Strange or not?

Anon Imperfect Mum

Strange or not?

Ok ladies (and guys) ...

I am fully aware that this sounds weird however I think I need to vent n would like some insight. It's a long one.

A very small group of friends and I went out for drinks last weekend (2.5 weeks ago now) and hit it off with a few guys that were in town from North Qld playing football. Two of the guys were brothers. We all danced and chatted until the club closed, then right before heading back to our motel one of the guys came and hugged me and asked where I was staying. We discovered we were staying at the same hotel so he said he'd be waiting for me in the lobby when I got back, which he was.

My friend's went to their rooms and this guy & I stayed downstairs in the lobby. We both were sharing very small rooms with another person & didn't feel comfortable in doing it with others in the room... Anyway he was really gentle and polite and told me his wife had died of Leukaemia 2 yrs ago and that he hadn't been with anybody since. He also told me he has a 7 yr old daughter and even went on to discuss how he has a great support system from both sets of grandparents. He told me where he worked and explained what he does amongst other general stuff, but there I am feeling guilty for this poor widower who's wife had passed away and he has to raise the lil girl on his own.
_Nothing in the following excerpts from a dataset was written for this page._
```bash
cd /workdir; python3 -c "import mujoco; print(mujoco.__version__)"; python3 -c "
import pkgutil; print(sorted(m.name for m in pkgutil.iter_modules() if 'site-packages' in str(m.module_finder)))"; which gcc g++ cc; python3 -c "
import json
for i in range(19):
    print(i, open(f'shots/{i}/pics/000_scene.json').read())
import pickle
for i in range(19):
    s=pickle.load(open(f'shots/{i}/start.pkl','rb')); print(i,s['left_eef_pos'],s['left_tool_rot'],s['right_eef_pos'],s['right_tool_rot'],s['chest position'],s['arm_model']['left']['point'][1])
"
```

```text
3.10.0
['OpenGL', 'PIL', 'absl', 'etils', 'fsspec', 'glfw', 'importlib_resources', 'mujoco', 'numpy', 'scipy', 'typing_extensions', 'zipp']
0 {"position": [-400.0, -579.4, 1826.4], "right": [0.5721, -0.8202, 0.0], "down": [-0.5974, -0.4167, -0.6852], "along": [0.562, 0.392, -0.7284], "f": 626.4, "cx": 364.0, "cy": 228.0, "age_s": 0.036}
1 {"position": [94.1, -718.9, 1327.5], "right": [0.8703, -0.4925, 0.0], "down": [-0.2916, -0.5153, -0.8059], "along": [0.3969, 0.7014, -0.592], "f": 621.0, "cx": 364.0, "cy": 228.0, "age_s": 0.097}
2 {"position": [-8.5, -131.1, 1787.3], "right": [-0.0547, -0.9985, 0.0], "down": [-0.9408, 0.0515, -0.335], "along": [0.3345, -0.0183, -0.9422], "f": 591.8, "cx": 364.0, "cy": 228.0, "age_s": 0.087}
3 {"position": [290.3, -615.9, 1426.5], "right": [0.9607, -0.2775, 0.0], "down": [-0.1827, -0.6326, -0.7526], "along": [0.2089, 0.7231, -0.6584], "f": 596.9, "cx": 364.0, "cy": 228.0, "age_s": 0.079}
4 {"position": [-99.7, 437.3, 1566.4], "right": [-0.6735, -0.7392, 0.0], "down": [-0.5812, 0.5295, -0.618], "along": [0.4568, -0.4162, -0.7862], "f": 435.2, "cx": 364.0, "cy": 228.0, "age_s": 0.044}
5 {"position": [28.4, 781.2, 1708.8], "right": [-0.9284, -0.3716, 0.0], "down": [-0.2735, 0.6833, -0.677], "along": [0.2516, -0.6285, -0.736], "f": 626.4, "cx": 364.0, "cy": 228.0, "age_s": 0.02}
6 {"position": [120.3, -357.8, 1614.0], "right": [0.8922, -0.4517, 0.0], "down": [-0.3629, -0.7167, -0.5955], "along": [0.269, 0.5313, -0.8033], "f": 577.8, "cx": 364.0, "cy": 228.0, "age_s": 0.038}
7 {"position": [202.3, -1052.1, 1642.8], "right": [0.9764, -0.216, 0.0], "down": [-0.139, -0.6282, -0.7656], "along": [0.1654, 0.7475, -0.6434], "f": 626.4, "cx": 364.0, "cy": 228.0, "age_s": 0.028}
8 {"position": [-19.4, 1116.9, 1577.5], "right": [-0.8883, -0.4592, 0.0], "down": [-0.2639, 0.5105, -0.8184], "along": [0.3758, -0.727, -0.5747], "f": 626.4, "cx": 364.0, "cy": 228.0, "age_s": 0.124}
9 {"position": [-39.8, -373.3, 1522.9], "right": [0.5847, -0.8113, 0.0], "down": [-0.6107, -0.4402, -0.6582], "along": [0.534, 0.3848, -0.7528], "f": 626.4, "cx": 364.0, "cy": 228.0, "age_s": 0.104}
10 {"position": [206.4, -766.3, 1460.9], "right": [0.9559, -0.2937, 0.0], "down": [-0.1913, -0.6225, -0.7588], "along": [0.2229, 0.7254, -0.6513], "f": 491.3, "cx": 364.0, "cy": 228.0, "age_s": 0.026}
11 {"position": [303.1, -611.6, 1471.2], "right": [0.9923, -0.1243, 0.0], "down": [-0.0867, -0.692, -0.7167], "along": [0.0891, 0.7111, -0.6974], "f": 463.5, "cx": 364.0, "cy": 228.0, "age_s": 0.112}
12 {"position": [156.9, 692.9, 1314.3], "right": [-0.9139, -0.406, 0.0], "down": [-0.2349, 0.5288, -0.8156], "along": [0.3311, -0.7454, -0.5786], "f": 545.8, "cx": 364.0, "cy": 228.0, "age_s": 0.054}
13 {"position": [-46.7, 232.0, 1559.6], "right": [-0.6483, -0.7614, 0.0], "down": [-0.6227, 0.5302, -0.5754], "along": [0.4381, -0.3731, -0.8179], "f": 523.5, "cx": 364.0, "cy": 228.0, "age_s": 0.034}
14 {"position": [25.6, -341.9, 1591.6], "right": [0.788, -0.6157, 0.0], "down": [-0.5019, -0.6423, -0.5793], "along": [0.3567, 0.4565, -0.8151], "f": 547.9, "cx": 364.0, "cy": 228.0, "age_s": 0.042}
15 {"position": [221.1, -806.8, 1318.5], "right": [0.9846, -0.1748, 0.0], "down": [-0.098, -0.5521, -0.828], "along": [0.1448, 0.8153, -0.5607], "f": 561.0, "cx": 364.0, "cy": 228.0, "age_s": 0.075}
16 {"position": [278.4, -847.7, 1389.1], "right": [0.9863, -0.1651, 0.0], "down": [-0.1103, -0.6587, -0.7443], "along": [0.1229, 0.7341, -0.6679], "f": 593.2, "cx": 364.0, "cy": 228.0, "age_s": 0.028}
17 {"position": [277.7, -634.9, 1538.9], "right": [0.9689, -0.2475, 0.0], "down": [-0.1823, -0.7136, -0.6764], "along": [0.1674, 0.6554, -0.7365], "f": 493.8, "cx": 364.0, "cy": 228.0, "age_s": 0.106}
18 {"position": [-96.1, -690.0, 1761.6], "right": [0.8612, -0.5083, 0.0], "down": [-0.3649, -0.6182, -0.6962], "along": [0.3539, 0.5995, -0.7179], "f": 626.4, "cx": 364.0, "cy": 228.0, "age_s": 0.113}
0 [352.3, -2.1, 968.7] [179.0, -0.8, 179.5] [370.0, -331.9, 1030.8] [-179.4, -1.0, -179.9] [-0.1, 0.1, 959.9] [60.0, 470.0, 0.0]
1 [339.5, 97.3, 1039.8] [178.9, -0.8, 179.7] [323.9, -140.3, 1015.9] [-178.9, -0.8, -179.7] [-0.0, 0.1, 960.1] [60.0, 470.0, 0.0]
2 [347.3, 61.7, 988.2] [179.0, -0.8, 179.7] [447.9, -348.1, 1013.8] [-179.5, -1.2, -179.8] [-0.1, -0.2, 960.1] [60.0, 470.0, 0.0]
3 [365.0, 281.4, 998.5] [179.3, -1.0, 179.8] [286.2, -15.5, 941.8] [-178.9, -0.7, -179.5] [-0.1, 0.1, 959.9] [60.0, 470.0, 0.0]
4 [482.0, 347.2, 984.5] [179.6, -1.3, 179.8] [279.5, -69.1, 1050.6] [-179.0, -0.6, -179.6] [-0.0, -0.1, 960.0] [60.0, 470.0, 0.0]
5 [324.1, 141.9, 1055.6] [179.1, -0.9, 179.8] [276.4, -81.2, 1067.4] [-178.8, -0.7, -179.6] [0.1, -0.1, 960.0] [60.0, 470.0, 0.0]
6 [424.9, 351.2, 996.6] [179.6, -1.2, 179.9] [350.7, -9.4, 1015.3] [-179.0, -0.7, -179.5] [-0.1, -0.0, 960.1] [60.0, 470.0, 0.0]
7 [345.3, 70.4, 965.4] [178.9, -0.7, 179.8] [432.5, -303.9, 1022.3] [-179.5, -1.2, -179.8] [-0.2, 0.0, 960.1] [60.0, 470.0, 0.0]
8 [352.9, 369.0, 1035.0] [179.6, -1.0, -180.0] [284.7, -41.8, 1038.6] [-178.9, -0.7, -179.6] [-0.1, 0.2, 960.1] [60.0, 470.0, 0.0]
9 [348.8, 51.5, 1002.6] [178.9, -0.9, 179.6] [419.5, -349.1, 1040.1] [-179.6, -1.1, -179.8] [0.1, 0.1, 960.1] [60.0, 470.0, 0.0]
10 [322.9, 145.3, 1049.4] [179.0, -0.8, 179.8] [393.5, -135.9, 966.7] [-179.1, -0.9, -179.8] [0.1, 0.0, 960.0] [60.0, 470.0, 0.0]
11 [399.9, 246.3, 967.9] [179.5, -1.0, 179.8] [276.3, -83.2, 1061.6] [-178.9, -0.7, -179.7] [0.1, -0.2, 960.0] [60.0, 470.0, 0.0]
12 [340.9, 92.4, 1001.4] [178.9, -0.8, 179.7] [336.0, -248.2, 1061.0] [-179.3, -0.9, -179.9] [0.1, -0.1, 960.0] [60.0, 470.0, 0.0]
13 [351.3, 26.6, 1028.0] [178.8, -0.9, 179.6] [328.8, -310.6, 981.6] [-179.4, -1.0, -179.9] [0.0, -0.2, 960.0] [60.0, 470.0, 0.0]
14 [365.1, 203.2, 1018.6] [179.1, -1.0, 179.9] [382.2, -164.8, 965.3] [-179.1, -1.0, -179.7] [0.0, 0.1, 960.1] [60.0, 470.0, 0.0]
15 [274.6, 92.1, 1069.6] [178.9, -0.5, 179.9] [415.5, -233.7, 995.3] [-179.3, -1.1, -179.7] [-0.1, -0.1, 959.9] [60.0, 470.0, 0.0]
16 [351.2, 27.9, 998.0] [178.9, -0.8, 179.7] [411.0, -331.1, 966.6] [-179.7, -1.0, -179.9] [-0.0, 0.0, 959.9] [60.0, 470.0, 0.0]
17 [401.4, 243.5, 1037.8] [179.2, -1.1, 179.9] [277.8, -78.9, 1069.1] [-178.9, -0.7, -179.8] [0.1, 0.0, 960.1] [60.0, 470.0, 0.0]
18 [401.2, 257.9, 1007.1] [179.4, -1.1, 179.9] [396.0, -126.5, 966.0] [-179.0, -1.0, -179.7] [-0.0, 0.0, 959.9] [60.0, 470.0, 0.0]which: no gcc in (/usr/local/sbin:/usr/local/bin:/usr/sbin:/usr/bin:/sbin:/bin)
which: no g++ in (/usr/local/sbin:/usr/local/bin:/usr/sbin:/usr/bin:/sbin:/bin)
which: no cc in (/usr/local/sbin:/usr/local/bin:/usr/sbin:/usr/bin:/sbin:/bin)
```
Anyway so yeah he asked if he could kiss me and it started heating up from there (yes in the lobby)... It wasn't long before I was honest and said that I don't do unprotected sex and plus I'm not on the pill. He says that's no worries, I've had the snip... Yeah I don't care that doesent stop disease now does it. So we fooled around and honestly I still had a great time...

I was pretty wasted and the more we kissed the more dizzy I started to get. It was around 5am by then and we agreed we would part ways and call it a night.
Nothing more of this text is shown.